Arrivai alla M dopo qualche chilometro di gallerie tortuose e buie.
Avevo notato due o tre persone solitarie e silenziose tra le librerie, in
piedi, che sfogliavano libri. Tutti sembravano avere un volto emaciato e grandi
ombre scure sotto gli occhi.
MendeI... Mendev.
Paolo Mendev.
Presi il libro dallo scaffale.
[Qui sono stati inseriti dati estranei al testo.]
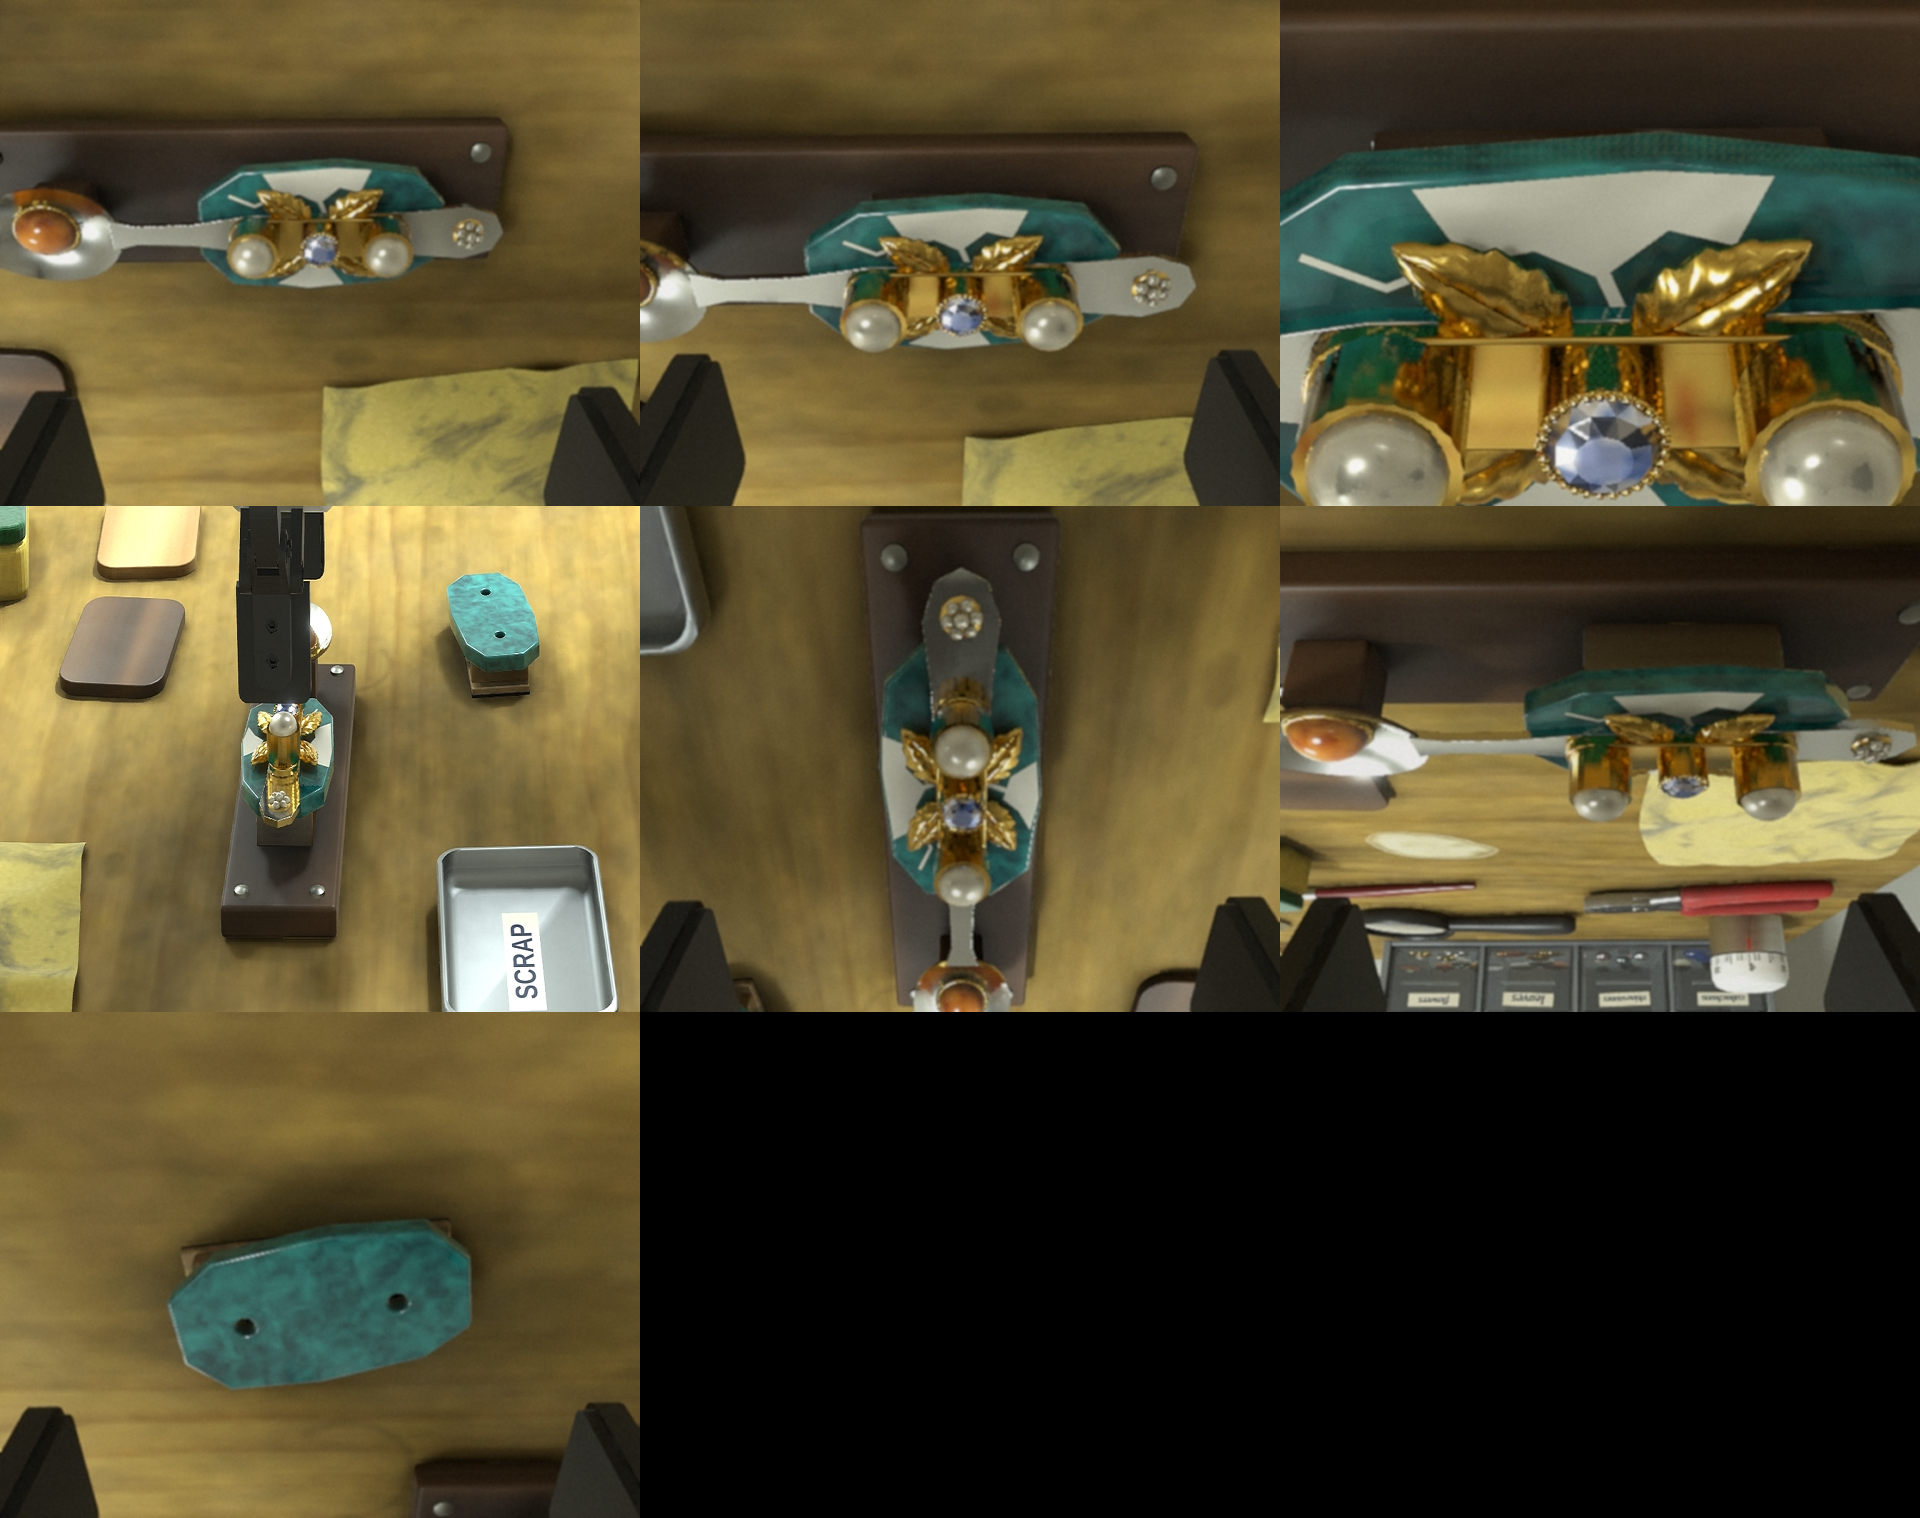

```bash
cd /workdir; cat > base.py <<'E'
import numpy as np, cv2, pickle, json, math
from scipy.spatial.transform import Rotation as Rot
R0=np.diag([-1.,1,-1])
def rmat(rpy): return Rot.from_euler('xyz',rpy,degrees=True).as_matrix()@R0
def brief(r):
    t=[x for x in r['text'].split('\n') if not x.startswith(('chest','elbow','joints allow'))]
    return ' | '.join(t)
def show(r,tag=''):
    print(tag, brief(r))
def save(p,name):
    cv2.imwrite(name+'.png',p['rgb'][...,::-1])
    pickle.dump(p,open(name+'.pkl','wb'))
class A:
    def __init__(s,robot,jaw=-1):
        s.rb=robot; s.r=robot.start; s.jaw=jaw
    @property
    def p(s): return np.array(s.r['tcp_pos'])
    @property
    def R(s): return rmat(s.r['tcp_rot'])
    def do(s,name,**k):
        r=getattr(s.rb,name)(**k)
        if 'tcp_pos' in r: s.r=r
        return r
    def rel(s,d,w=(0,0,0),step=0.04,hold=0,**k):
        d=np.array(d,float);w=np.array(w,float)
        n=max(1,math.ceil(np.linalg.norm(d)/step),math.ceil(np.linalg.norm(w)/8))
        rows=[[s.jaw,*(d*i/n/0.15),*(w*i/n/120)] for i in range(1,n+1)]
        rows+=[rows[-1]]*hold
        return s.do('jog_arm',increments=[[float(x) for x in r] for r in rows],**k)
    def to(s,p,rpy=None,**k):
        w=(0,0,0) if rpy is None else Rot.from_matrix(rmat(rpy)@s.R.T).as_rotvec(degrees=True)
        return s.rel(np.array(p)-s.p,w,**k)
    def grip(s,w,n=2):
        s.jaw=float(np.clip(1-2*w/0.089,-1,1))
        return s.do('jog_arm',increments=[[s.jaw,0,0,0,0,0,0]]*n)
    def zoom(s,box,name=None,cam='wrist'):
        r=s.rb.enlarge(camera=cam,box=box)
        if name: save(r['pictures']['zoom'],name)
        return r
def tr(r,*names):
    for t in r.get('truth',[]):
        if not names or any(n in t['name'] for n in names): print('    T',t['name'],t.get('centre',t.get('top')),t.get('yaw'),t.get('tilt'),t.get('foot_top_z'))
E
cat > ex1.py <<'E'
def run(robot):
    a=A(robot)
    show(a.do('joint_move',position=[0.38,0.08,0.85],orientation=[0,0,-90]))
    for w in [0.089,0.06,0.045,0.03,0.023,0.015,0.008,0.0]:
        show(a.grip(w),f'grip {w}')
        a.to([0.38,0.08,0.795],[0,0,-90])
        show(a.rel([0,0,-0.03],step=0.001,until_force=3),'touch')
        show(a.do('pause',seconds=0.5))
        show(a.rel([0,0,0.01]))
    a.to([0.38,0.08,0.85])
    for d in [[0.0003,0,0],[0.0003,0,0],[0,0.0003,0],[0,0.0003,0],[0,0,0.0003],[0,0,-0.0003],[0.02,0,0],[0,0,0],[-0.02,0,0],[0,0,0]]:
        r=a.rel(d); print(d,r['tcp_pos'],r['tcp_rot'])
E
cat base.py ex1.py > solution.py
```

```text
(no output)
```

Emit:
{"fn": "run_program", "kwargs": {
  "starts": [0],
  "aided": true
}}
Stranamente, non era ricoperto di polvere e le
pagine erano bianchissime con l’inchiostro che spiccava nerissimo in piccole
righe ordinate.
Pensai bene di saltare tutta la parte relativa alla mia giovinezza e
aprii a caso sulla pagina 346. “Il giovane Paolo Mendev decise di prendersi un
anno sabbatico dopo aver finito l’università. Lasciò una lettera ad amici e
parenti dove spiegava la ragione della sua scelta e partì. [...]. Una sera si
trovava a Praga e un curioso individuo gli raccontò la storia della Bibliotheca
Vitae. Il ragazzo partì alla volta di Dresda. [...]. Il guardiano della
biblioteca gli chiese di firmare il registro dei visitatori. Attraversò molte
sale e percorse molte gallerie.”
Ero giunto al momento in
cui io stesso stavo leggendo! Avevo letto saltando pagine fino a quel
momento... ma da quel punto non avrei tralasciato una sola riga, volevo sapere
il mio futuro, il mio scopo, la mia fine! Mi tremavano le mani quando ripresi a
leggere “Paolo Mendev era emozionantissimo, stava per scoprire come sarebbe
andata a finire la sua storia! Perciò si accinse a leggere l’ultima riga della
pagina.”
Voltai la pagina. “Voltò la pagina e lesse la riga che si stava scrivendo
proprio in quel preciso istante nel libro” .
Sulla facciata stavano comparendo poco alla volta piccole lettere nere a
formare la riga successiva. “E continuò a leggere le righe che si andavano
formando sperando che gli avrebbero rivelato qualcosa” .
Sfogliai il libro di nuovo, e ancora, e ancora... “E Paolo continuava a
sfogliare il libro” .
Arrivai all’ultima pagina e la vidi bianca. Tornai indietro.
“Paolo arrivò all’ultima pagina del volume e la trovò bianca. Capì che se non
voleva riempire tutte le pagine rimanenti di “e sfogliò e lesse” doveva
necessariamente chiudere quel libro e fare la strada a ritroso. Paolo aveva
capito finalmente che non avrebbe potuto leggere la sua morte su quella
biografia se non incontrandola nello stesso momento in cui leggeva”.
Chiusi il libro e percorsi i chilometri di gallerie. Capii che quei volti
emaciati stavano leggendo la loro fine riga per riga. Ma il mio scopo, il fine
del mio viaggio era un altro. Era scoprire, era vivere. Mentre uscivo il
vecchio guardiano mi scrutò: “Ottima scelta” mi disse.